Dans la seconde, les scientifiques ont compté le nombre de copies d'ADN viral présentes dans les cellules. Cette stratégie permet cette fois-ci de connaître le nombre total de provirus. Cependant, certains d'entre eux ont probablement muté et ne sont plus capables de se réactiver. La démarche donne donc une surestimation de la quantité de provirus actifs. Les deux méthodes d'estimation ont d'ailleurs conduit à des résultats très différents. « Dans les deux cas, il est difficile de savoir quel est la taille réelle du réservoir du VIH », explique Ya-Chi Ho, la principale auteure de l'étude.

Les réservoirs du VIH 60 fois plus importants que prévu

Afin de mieux appréhender le problème, Robert Siliciano et son équipe ont développé une nouvelle stratégie combinant les deux techniques précédemment utilisées. Ils ont tout d'abord stimulé des lymphocytes T pour activer les provirus et se sont penchés sur 213 provirus qui ne se sont pas réveillés. Ils voulaient savoir combien d'entre eux étaient quand même capables de s'activer. Pour cela, ils ont analysé leurs séquences : 188 ADN viraux, soit 88 %, avaient des mutations qui les rendaient incapables de sortir de leur état de latence. En revanche, 25 (12 %) possédaient un matériel génétique intact.

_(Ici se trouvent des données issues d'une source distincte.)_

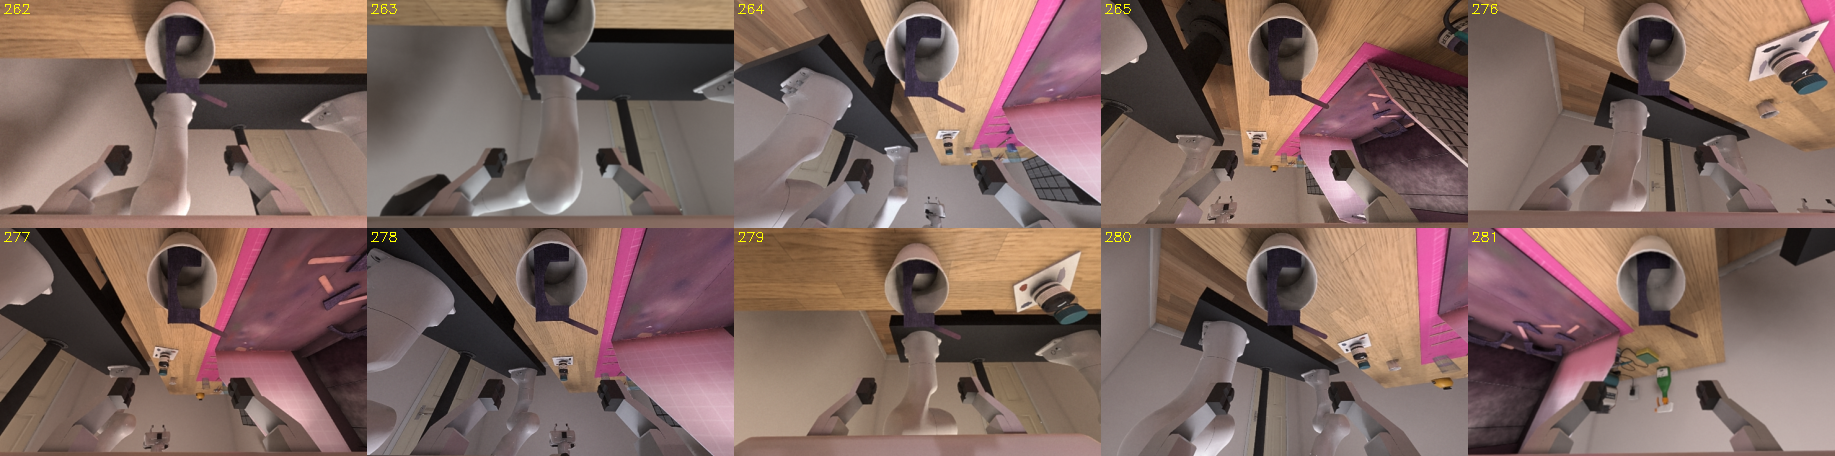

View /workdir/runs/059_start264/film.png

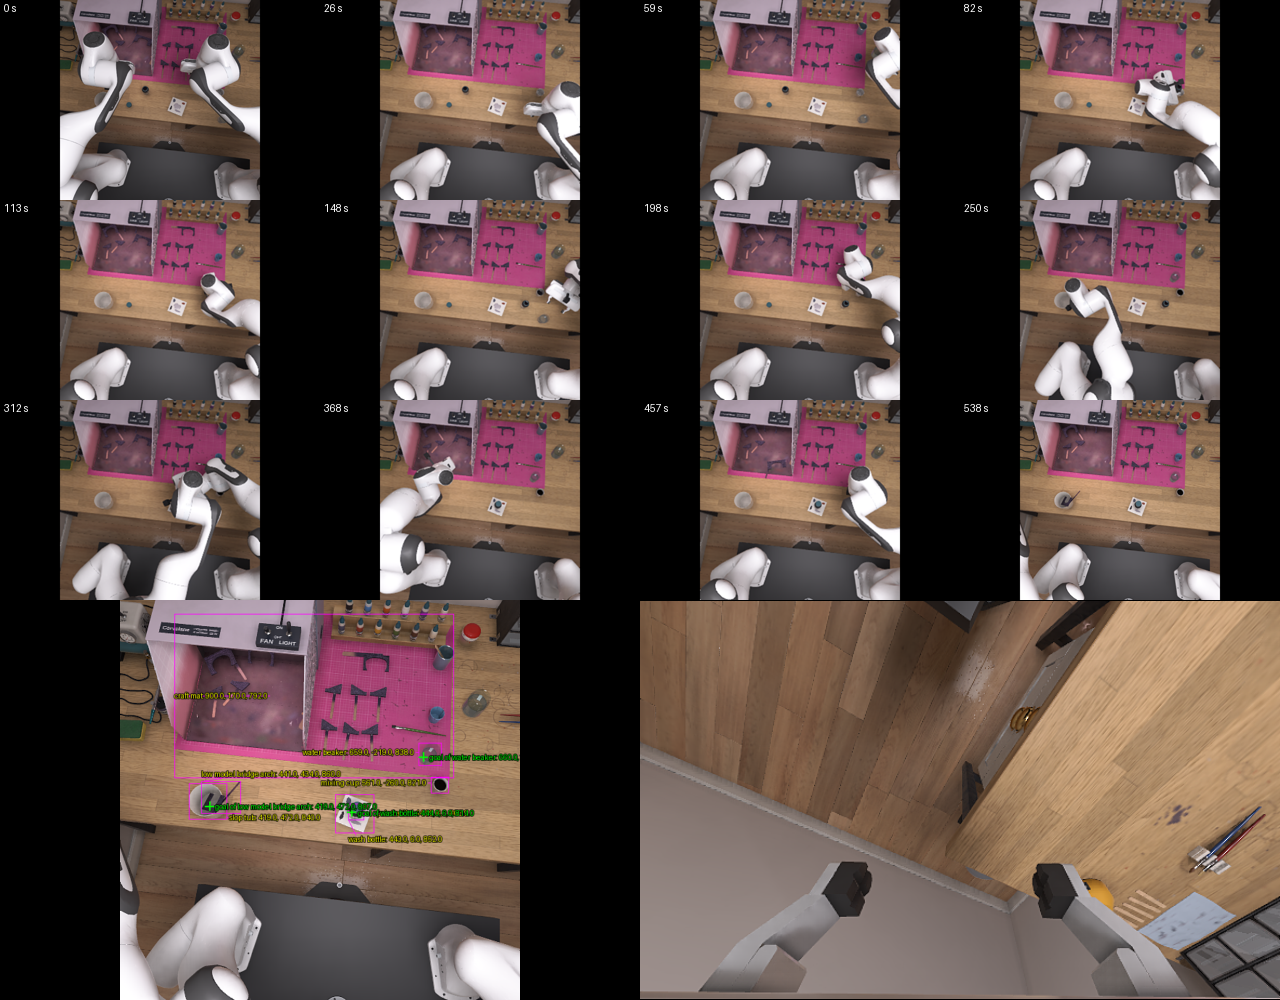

Pour tester la fonctionnalité de ces 25 virus, les chercheurs les ont tout simplement cultivés. « Les virus se sont répliqués admirablement bien, indique Robert Siliciano. Cela suggère qu'ils ont la capacité de se réveiller à tout moment, mais que la méthode d'activation des lymphocytes T n'a pas été assez efficace. » Pour le confirmer, les auteurs ont répété l'expérience en activant les lymphocytes deux fois de suite. Ils ont pu montrer que certains provirus ne se réveillaient que la deuxième fois.

Ces résultats montrent que les réservoirs viraux sont plus conséquents qu'on le pensait. En compilant leurs données, les auteurs estiment que leur taille est 60 fois plus importante que prévu. Pour Robert Siliciano, « c'est une augmentation considérable, et cela accroît énormément les obstacles qui nous séparent d'un moyen de soigner le Sida ». Même si ces résultats sont inquiétants, ils permettent de mieux comprendre la maladie et de s'approcher un peu plus d'un traitement.